Sobre o falhanço da ação da Alemanha e sobre uma instabilidade norte-americana, materializada numa dupla face associada à falta de ação decisiva, por um lado, neste conflito específico, e à concretização de movimentações desfasadas do tempo histórico adequado, como a visita da speaker Pelosi a Taiwan, a ordem europeia acabará, mesmo, por ruir, pressionando a ordem mundial e atestando um conflito que se distancia muito de uma dimensão regional e que, por isso, exige uma ação concertada de todo o bloco ocidental. Mais do que uma guerra de territórios e de movimentações políticas e diplomáticas, a guerra entre a Rússia e a Ucrânia é uma guerra ideológica, que marca o pontapé de saída de uma série de potenciais conflitos latentes, no continente europeu – entre a Sérvia e o Kosovo, e.g. – e fora dele – entre as Duas Chinas., e.g. – e que potencia a entrada numa nova era da diplomacia mundial – mais propícia ao conflito armado como chave de resolução de eventuais disputas e contendas previamente confinadas ao campo das soluções pacíficas encetadas por uma ordem herdeira das suas principais sucessoras – Viena e Vestefália.

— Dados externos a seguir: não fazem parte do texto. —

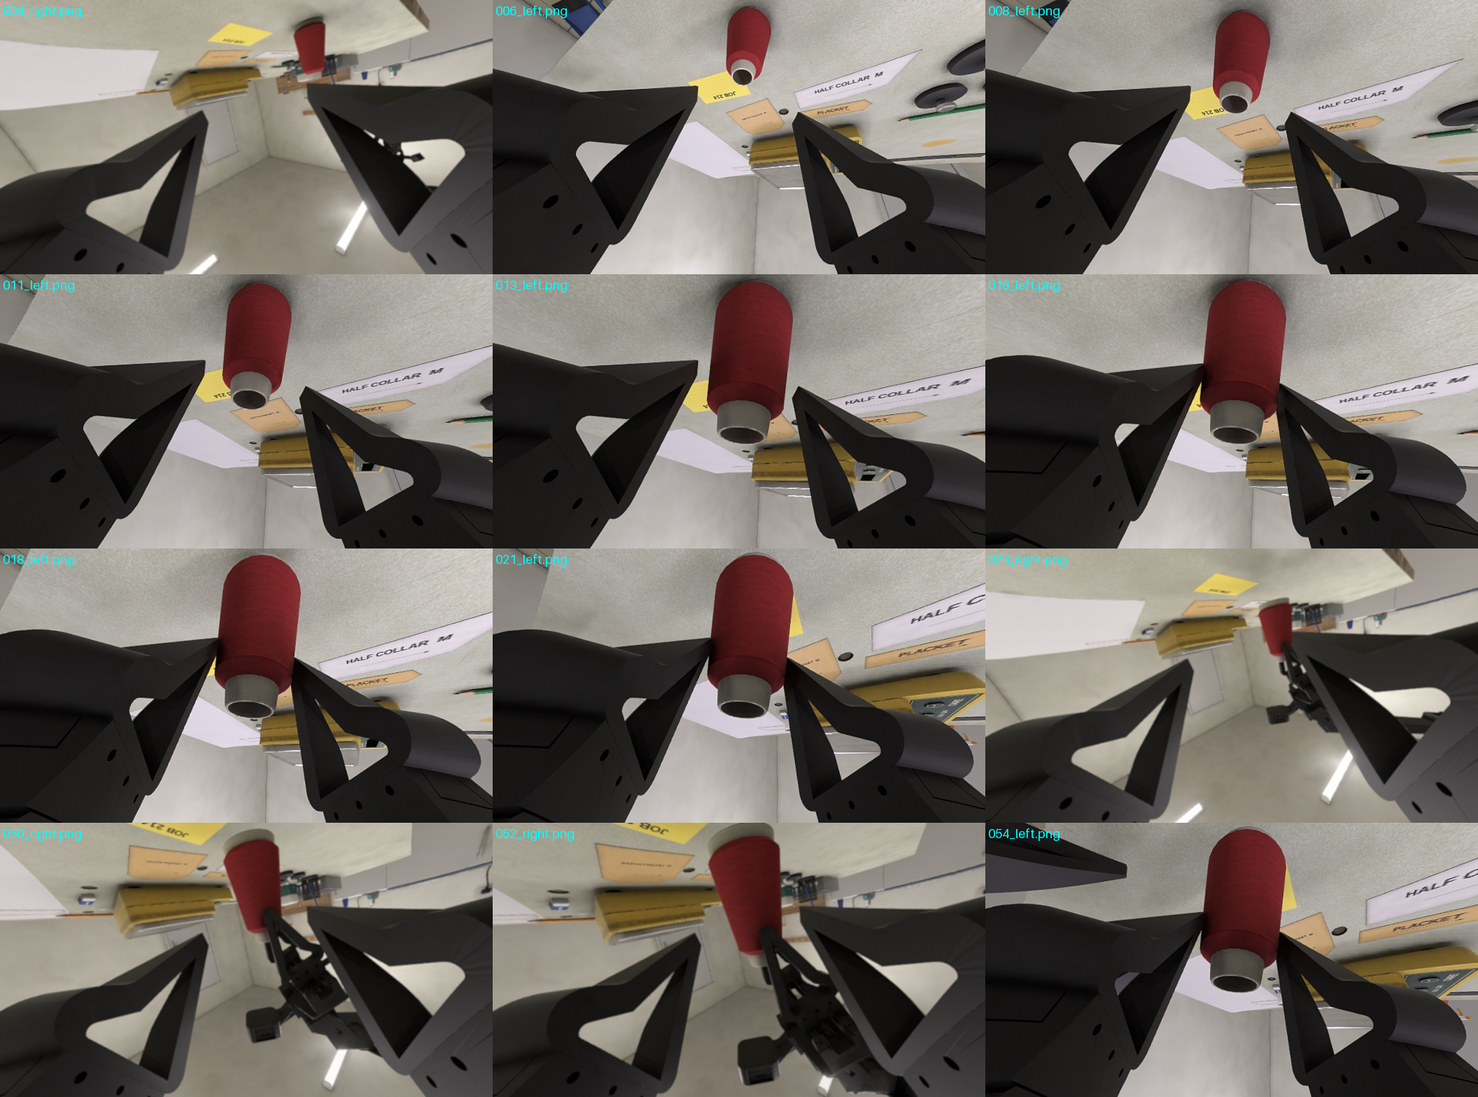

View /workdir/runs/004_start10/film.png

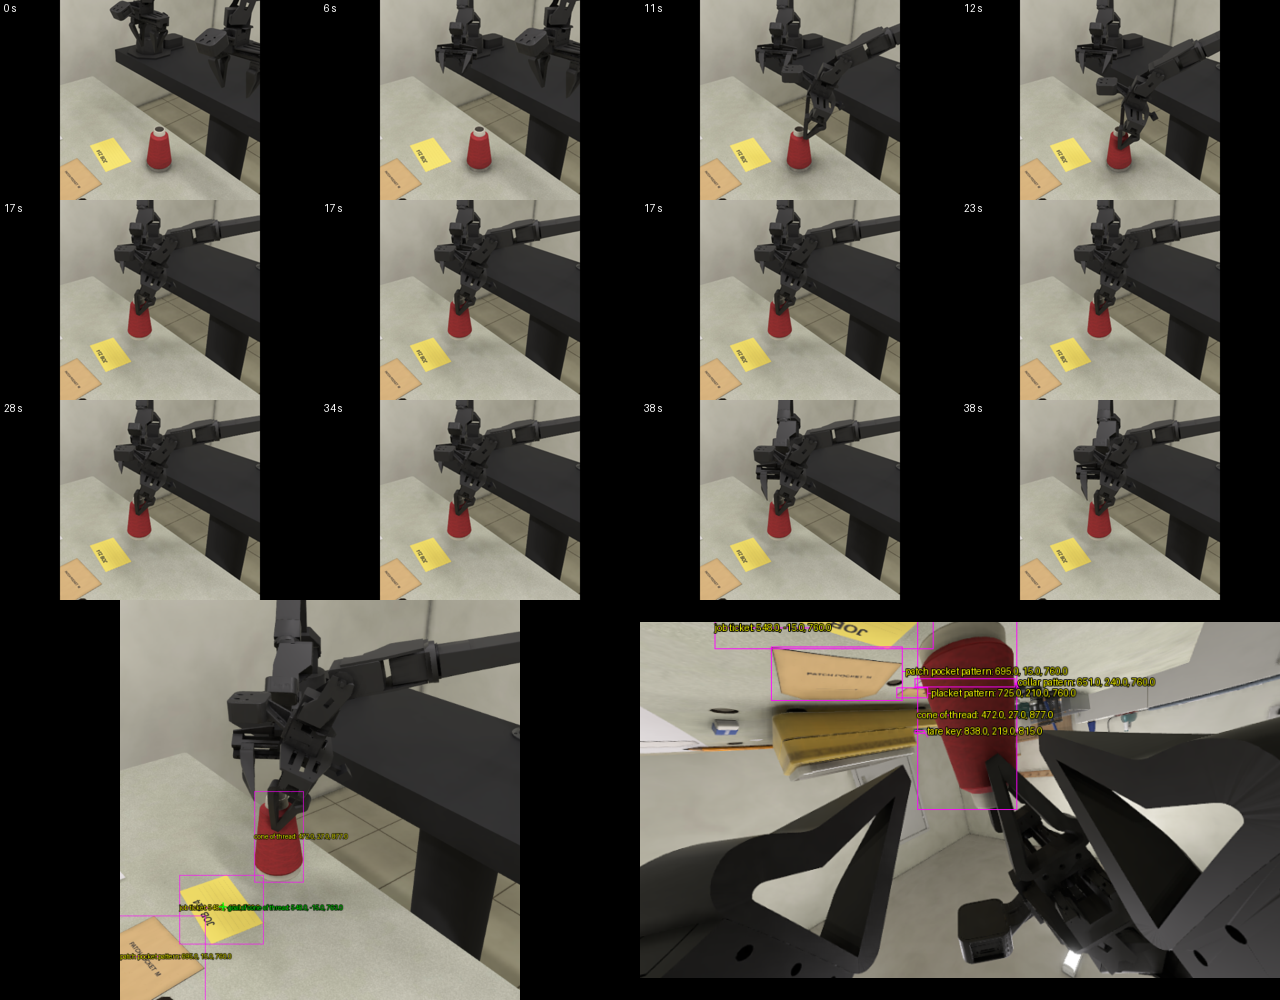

Do Fim da História apregoado por Francis Fukuyama em 1991, o Mundo atravessa, na contemporaneidade, um refluxo do seu processo de democratização, mesmo em estruturas previamente consolidadas e institucionalizadas – influenciando as Relações Internacionais para um campo eminentemente mais moral e ideológico e para uma separação em blocos que seja cara a essas mesmas dimensões. Esta reorientação, alinhada com o progressivo fim do Sistema Internacional unipolar assente na ascensão económica e, progressivamente, militar e naval da China, exige uma reestruturação da Política Externa norte-americana e, de forma mais importante, das principais forças inerentes ao continente europeu, com incidência especial sobre a Alemanha e sobre a ação de Olaf Scholz, ao nível do rearmamento militar e da caracterização de um novo sistema de equilíbrio de poderes que permita a contenção do poder bélico russo. Disso dependerá o futuro da Europa e, pela sua influência em redução, mas considerável, de todo o Mundo, a nível económico, político e social. Mark Leonard afirmou o século XX como o século da Europa. Errou. Mas a Europa (e os Estados Unidos) apresentam um papel determinante e crucial para evitar um século XXI como um século de autoritarismo.